D’abord, le choix de cette procédure s’avère être un échec. “Gren de projets” devait concerner 6 bâtiments patrimoniaux à l’origine. En voici le bilan.
- Pour l’ancien musée de peinture Place de Verdun, la procédure n’a pas abouti. Evidemment : il faudrait 20 millions d’euros au bas mot pour rénover le bâtiment comme le dévoile l’étude que nous nous sommes procurés en saisissant la CADA. L’appel à projet ne pouvait dès lors qu’échouer, car il faudrait un appel d’offres ouvert à de très gros investisseurs pour supporter un tel coût.
- Idem pour la piscine des Iris, équipement que vous avez fermé en 2015 et qui est devenu une friche.
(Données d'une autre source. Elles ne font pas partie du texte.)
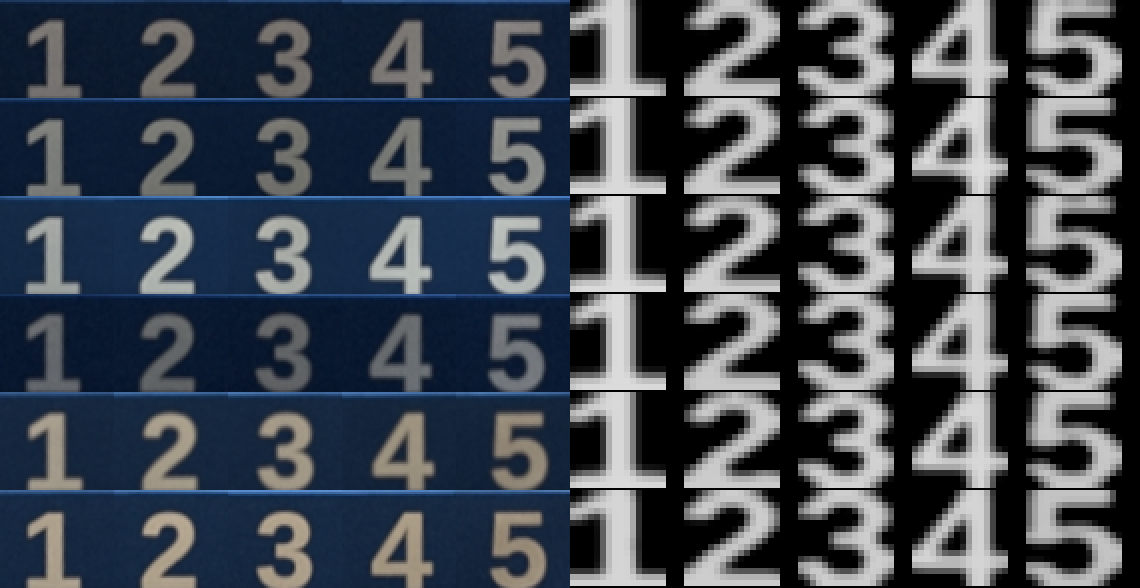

La rocambolesque procédure de Gren de projets a échoué et vous avez finalement laissé le bébé à un collectif d’habitants qui après quelques maigres subventions doit désormais se débrouiller seul pour trouver les millions d’euros nécessaires pour transformer cet ancien espace de fraîcheur en espace de bien-être. La ville se décharge de ses responsabilités sur les citoyens.
- On attend toujours pour l’orangerie, dont la rénovation a été annoncée en grande pompe pour 2022. Résultat : à la date promise, les travaux n’avaient toujours pas commencé faute de financement. On nous parle maintenant d’une ouverture en 2025 avec des travaux cette année.
- La villa Clément est elle supposée ouvrir en 2026 avec là encore des travaux prévus à compter de cette année. Pour ce projet aussi, on attend de voir car il a connu des problèmes de financement.
- Pour l’atelier Meliès, c’est normalement prévu pour cette année.
- Le Couvent des Minimes a quant à lui obtenu son financement et est désormais ouvert. À ce propos nous attendons toujours la copie du bail accordé au lauréat (le Minimistan) que nous vous avons demandé.
- Vous étendez désormais Gren’ de projets à la chapelle des pénitents, rue Voltaire. Après avoir laissé dépérir ce bien classé pendant des années, vous montrez que vous n’apprenez pas de vos erreurs précédentes en choisissant une procédure qui va amener à des années et des années supplémentaires d’immobilisme.
Depuis 7 ans que “Gren de projets” est lancé, vous comprenez donc notre scepticisme face à ce bilan très maigre : une seule initiative est pour l’instant allée à son terme. Les difficultés de financement étaient pourtant prévisibles. Et avec elles le statu quo pour des édifices patrimoniaux en friche.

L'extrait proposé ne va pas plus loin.